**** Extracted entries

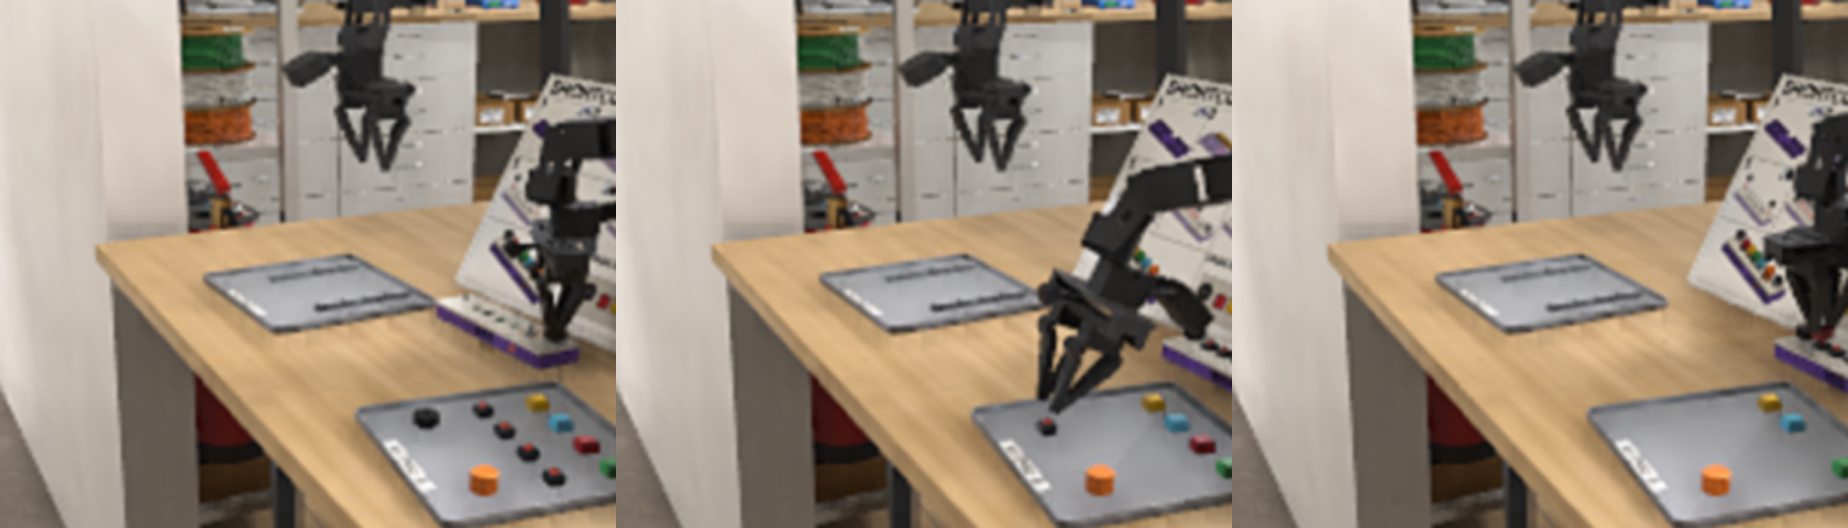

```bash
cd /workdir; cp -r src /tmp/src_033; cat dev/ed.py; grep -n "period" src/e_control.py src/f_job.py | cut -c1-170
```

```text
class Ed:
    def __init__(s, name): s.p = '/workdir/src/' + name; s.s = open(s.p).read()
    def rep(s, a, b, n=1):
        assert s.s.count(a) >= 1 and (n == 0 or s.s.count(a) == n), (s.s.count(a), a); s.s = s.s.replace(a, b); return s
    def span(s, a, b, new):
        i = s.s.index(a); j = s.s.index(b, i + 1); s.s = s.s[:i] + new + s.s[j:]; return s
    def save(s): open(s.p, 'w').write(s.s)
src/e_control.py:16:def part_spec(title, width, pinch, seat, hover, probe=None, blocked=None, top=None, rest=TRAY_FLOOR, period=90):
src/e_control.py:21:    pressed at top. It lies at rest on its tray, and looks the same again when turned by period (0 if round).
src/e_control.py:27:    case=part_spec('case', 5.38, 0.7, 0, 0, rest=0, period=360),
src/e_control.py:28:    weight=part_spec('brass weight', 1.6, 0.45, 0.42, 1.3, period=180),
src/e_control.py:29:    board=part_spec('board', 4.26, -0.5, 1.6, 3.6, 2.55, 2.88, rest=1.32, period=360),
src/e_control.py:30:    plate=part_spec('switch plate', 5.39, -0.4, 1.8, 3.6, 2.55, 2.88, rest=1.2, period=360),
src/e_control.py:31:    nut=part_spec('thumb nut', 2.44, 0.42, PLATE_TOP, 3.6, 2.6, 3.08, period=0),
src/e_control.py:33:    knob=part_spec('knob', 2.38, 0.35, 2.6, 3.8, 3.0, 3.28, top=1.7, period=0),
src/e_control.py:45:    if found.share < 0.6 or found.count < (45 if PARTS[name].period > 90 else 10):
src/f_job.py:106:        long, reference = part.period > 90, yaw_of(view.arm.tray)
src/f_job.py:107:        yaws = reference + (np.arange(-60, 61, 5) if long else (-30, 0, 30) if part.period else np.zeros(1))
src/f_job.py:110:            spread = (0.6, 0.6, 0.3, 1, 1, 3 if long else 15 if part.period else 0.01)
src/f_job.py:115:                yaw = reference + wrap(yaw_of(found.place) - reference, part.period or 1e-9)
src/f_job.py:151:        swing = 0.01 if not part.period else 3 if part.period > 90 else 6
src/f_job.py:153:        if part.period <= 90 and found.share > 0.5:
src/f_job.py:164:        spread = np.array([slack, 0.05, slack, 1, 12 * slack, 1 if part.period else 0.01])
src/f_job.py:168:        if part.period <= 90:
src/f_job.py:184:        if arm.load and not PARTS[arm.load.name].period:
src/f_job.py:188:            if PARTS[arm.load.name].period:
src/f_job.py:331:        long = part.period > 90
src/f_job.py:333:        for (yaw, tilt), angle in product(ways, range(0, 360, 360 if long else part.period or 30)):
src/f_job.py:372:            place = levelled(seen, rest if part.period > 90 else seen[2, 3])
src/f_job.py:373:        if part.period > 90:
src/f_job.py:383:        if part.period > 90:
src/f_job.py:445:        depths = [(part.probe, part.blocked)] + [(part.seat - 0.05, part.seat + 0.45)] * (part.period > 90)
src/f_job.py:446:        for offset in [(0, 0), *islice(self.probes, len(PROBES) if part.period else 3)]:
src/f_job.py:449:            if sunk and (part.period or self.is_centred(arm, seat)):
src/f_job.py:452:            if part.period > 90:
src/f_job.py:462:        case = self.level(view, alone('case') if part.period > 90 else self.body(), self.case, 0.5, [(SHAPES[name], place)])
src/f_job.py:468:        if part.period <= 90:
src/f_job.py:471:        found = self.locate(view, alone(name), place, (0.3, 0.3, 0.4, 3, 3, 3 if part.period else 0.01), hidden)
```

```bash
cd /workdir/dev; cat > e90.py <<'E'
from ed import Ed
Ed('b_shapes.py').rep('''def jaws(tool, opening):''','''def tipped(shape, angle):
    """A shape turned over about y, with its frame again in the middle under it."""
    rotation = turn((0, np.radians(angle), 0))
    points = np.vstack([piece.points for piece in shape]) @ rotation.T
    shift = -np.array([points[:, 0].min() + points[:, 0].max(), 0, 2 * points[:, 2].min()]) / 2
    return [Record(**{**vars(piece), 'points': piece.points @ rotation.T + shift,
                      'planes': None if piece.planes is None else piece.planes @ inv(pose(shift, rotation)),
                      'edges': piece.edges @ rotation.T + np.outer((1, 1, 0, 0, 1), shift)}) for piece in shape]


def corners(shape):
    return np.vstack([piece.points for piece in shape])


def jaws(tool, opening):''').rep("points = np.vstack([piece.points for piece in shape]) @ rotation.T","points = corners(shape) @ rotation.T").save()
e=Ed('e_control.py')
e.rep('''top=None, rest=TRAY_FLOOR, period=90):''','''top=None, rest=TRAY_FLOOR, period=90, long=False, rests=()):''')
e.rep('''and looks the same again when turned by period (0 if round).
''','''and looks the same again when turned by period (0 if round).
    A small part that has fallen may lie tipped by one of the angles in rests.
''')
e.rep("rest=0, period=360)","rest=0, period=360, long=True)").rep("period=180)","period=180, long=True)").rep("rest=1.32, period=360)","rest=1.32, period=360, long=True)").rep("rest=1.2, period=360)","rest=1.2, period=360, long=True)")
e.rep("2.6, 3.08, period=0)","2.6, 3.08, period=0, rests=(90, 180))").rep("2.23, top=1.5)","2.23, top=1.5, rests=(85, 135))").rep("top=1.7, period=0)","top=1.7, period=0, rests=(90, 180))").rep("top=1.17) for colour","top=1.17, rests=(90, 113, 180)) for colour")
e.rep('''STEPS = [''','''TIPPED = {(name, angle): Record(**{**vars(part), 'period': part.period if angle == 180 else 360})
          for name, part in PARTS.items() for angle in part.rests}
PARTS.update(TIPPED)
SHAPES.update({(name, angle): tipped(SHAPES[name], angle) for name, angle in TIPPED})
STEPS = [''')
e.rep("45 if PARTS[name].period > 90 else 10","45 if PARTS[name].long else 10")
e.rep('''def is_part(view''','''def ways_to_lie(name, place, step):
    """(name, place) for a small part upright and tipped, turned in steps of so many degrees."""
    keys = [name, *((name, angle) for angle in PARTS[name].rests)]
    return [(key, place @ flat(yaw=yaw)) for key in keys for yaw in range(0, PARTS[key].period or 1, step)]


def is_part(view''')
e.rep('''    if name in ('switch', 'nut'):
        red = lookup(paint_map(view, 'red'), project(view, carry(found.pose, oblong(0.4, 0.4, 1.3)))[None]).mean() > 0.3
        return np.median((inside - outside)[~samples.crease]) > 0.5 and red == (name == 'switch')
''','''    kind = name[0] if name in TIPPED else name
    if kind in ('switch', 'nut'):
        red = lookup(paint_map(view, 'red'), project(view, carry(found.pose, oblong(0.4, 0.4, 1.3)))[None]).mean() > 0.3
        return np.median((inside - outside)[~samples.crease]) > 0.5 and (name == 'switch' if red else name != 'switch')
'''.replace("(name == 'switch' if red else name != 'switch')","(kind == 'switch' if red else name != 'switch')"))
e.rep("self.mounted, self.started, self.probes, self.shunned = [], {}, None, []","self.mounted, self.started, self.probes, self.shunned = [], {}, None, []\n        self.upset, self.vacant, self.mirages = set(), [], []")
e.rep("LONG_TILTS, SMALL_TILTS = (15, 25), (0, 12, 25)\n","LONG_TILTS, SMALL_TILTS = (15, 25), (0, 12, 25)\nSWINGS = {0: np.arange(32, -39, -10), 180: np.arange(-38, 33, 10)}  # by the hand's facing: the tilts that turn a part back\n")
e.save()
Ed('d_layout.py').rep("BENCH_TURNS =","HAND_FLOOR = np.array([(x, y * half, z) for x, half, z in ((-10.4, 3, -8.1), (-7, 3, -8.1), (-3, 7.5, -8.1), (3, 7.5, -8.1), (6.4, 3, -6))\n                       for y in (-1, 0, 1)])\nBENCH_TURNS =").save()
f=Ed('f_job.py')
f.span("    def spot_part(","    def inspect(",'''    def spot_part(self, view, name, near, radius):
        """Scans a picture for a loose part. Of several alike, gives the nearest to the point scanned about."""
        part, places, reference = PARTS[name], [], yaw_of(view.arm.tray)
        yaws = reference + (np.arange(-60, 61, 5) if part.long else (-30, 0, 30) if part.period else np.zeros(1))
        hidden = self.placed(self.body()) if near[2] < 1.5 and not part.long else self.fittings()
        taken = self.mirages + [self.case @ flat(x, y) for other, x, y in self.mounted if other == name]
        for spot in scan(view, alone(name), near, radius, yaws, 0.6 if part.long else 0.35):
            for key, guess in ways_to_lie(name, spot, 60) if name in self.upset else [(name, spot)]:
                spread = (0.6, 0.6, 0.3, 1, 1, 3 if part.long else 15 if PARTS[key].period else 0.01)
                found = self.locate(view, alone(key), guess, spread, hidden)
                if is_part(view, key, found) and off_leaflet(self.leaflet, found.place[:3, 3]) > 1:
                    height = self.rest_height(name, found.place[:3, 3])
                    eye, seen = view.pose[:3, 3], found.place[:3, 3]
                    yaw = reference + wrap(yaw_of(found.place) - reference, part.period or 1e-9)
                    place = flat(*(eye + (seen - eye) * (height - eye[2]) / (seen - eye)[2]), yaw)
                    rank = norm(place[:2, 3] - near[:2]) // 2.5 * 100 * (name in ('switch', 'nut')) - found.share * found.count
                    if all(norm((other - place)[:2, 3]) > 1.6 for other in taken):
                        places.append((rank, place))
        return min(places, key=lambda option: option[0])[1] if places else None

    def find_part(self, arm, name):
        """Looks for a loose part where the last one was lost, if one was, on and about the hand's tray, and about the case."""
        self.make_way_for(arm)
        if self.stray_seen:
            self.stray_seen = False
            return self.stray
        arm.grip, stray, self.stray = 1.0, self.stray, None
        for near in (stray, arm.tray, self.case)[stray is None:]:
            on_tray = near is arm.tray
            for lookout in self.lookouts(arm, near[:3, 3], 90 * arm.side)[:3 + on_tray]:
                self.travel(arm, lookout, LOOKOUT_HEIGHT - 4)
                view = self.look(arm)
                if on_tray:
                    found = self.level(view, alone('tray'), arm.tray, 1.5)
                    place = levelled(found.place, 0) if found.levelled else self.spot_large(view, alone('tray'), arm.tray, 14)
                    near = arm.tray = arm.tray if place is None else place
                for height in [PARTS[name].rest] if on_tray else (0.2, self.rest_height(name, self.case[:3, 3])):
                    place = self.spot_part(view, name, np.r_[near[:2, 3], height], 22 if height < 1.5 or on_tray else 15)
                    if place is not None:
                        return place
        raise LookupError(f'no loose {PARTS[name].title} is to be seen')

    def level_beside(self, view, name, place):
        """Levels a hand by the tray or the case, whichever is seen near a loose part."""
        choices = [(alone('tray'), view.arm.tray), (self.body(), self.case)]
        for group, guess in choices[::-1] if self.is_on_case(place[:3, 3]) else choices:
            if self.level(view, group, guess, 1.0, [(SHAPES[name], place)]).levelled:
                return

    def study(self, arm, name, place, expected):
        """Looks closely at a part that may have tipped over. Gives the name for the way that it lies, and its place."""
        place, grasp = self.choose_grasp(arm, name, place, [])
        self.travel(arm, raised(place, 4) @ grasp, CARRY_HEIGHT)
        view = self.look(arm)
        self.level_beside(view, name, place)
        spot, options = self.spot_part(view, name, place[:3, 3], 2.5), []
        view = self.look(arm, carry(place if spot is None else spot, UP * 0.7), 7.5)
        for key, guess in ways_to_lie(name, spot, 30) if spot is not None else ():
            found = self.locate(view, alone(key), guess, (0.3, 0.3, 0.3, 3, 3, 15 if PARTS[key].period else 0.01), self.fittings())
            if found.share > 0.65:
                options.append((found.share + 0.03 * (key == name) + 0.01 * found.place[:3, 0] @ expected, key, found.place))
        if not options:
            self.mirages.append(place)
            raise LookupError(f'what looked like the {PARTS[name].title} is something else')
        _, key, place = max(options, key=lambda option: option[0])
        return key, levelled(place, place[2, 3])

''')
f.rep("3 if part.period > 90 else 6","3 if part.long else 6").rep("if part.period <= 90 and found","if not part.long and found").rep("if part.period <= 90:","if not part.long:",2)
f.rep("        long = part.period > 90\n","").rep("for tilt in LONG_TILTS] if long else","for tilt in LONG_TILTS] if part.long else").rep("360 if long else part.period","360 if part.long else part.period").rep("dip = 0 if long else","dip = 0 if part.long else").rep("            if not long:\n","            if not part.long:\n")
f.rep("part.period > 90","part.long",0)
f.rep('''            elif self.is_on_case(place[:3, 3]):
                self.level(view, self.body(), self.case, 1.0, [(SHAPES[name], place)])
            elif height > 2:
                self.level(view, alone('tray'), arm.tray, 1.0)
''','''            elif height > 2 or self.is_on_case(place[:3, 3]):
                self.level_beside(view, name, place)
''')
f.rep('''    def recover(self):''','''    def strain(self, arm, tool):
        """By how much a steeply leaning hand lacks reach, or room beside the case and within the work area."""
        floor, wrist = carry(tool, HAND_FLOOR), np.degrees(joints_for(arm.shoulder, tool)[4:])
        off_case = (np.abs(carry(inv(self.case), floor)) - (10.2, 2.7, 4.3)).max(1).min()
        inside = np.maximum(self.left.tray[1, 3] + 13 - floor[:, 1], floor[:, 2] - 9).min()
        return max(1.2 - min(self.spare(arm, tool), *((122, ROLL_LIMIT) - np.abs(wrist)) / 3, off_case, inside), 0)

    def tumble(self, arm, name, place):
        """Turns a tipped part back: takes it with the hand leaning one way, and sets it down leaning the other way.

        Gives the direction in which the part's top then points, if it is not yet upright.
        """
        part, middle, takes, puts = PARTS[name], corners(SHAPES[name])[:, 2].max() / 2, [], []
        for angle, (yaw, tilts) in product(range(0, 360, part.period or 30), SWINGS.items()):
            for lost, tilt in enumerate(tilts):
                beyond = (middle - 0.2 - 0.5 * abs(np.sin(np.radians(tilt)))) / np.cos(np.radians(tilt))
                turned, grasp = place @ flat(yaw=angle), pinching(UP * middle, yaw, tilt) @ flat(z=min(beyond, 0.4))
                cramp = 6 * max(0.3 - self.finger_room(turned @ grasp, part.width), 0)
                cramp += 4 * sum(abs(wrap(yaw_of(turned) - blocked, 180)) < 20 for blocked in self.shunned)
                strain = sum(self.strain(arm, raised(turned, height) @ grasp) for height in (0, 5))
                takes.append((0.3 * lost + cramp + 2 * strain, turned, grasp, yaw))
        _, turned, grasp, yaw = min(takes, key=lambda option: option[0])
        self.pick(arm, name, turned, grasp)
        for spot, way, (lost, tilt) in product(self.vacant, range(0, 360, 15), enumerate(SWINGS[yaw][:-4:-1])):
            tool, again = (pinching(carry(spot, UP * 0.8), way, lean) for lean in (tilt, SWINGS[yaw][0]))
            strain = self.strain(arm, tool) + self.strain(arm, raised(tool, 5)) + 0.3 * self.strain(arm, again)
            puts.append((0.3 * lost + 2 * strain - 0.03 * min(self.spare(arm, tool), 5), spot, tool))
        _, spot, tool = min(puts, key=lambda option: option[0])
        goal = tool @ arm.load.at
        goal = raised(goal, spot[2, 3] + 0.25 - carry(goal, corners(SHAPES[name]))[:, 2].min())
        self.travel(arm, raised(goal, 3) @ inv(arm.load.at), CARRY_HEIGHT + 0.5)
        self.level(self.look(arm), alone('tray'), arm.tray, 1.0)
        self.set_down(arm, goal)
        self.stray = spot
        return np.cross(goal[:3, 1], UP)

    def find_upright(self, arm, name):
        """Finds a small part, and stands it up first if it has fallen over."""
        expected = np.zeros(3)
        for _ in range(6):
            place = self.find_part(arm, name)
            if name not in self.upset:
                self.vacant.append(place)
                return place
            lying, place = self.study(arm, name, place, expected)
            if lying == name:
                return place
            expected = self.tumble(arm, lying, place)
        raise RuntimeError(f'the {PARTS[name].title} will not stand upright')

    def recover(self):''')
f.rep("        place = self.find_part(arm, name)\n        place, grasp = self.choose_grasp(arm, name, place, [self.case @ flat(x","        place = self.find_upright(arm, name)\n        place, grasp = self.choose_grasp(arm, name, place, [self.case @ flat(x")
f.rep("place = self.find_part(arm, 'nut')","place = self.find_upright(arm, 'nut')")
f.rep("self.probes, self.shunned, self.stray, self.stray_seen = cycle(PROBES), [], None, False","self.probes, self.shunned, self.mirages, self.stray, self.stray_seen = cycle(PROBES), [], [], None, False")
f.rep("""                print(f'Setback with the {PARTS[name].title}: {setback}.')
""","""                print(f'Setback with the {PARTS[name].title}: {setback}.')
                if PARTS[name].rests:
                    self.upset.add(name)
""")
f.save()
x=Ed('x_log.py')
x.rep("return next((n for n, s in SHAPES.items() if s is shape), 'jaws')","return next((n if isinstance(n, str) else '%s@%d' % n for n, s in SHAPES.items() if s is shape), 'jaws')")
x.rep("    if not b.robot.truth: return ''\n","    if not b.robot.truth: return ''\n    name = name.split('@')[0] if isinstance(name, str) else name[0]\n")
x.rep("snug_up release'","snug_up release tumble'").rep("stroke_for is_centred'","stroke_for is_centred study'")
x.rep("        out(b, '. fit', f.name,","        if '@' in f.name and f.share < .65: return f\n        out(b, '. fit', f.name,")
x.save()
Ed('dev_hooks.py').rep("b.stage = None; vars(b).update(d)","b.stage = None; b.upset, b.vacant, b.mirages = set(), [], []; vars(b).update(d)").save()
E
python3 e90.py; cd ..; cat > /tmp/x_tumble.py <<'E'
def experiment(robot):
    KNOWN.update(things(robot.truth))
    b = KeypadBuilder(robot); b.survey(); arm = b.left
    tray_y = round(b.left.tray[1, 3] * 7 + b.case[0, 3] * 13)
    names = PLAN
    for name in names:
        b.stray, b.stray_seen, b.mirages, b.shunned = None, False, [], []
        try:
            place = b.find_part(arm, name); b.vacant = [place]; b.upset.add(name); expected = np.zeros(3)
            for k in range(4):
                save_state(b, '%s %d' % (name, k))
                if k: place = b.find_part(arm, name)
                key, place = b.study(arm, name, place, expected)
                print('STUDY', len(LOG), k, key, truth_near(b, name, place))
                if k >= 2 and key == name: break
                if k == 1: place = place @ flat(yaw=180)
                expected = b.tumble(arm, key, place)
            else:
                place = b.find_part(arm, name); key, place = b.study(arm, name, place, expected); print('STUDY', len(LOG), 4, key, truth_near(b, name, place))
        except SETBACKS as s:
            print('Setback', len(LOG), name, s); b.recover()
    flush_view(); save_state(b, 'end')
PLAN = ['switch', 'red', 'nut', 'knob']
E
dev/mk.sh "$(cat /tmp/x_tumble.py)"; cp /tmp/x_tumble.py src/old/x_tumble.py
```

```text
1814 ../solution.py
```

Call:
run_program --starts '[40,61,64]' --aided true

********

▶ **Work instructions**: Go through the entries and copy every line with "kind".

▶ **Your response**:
''','''    kind = name[0] if name in TIPPED else name
    if kind in ('switch', 'nut'):
'''.replace("(name == 'switch' if red else name != 'switch')","(kind == 'switch' if red else name != 'switch')"))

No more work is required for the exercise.